Yes ! he uses `up to` a lot lol, atleast one time in each lecture :P

Answer 24

lol, I lost it at "the cross-product of these two guys"

Answer 25

I cannot trust that guy ... I speak better English than him lol. he is heavily french accented.
JK

Answer 26

yes lol :) he even has a translator for composing his class lectures

Answer 27

no american online??

Answer 28

haha ... if he probably says then it must be correct ... after all he is professor at MIT.

Answer 29

i just love that guy lol,
i think he was using `up to` word in the context of saying something like below :

taking cross product of any two vectors lying on a same plane gives the same normal vector up to scaling...

Answer 30

looks like someone posted the same question here.
http://math.stackexchange.com/questions/473420/what-is-the-difference-between-being-unique-unique-up-to-isomorphism-and-unique

Answer 31

lol ... these days, even you can't be the first stupid on internet.

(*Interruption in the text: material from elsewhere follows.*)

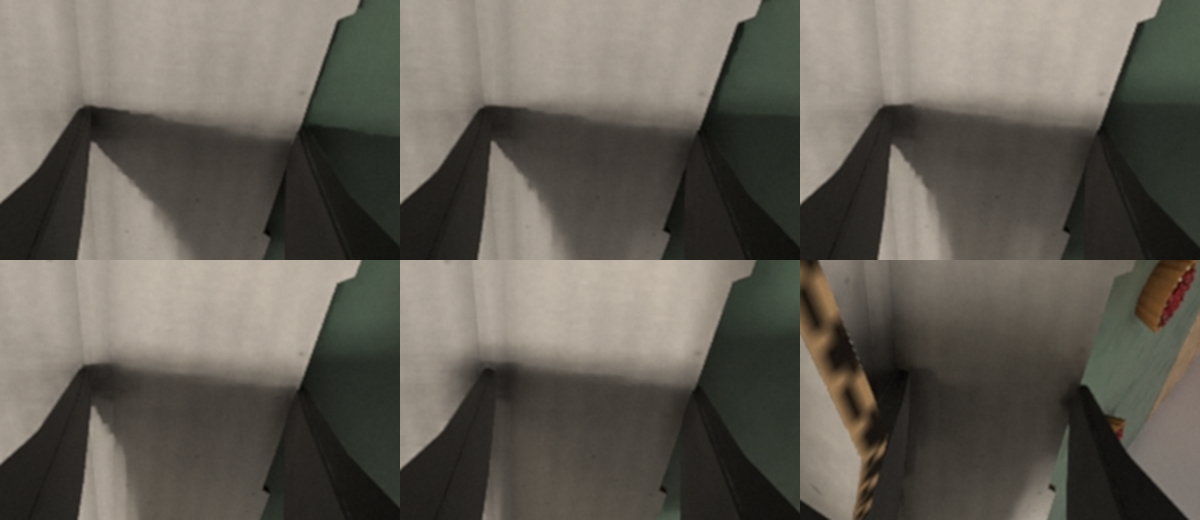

I find my problem solved even before I post. the first sentence of second paragraph solves my question. who wants the medal?

Answer 32

let's make 2x2 for both of you!!

Answer 33

hahaha that hilarious you cant be the first stupid on internet xD give it to @ikatouni expX

Answer 34

ikatouni = best answer ever.

Answer 35

well well ... maybe one of you help him :) i hate to unto.

Answer 36

exactly were is my medal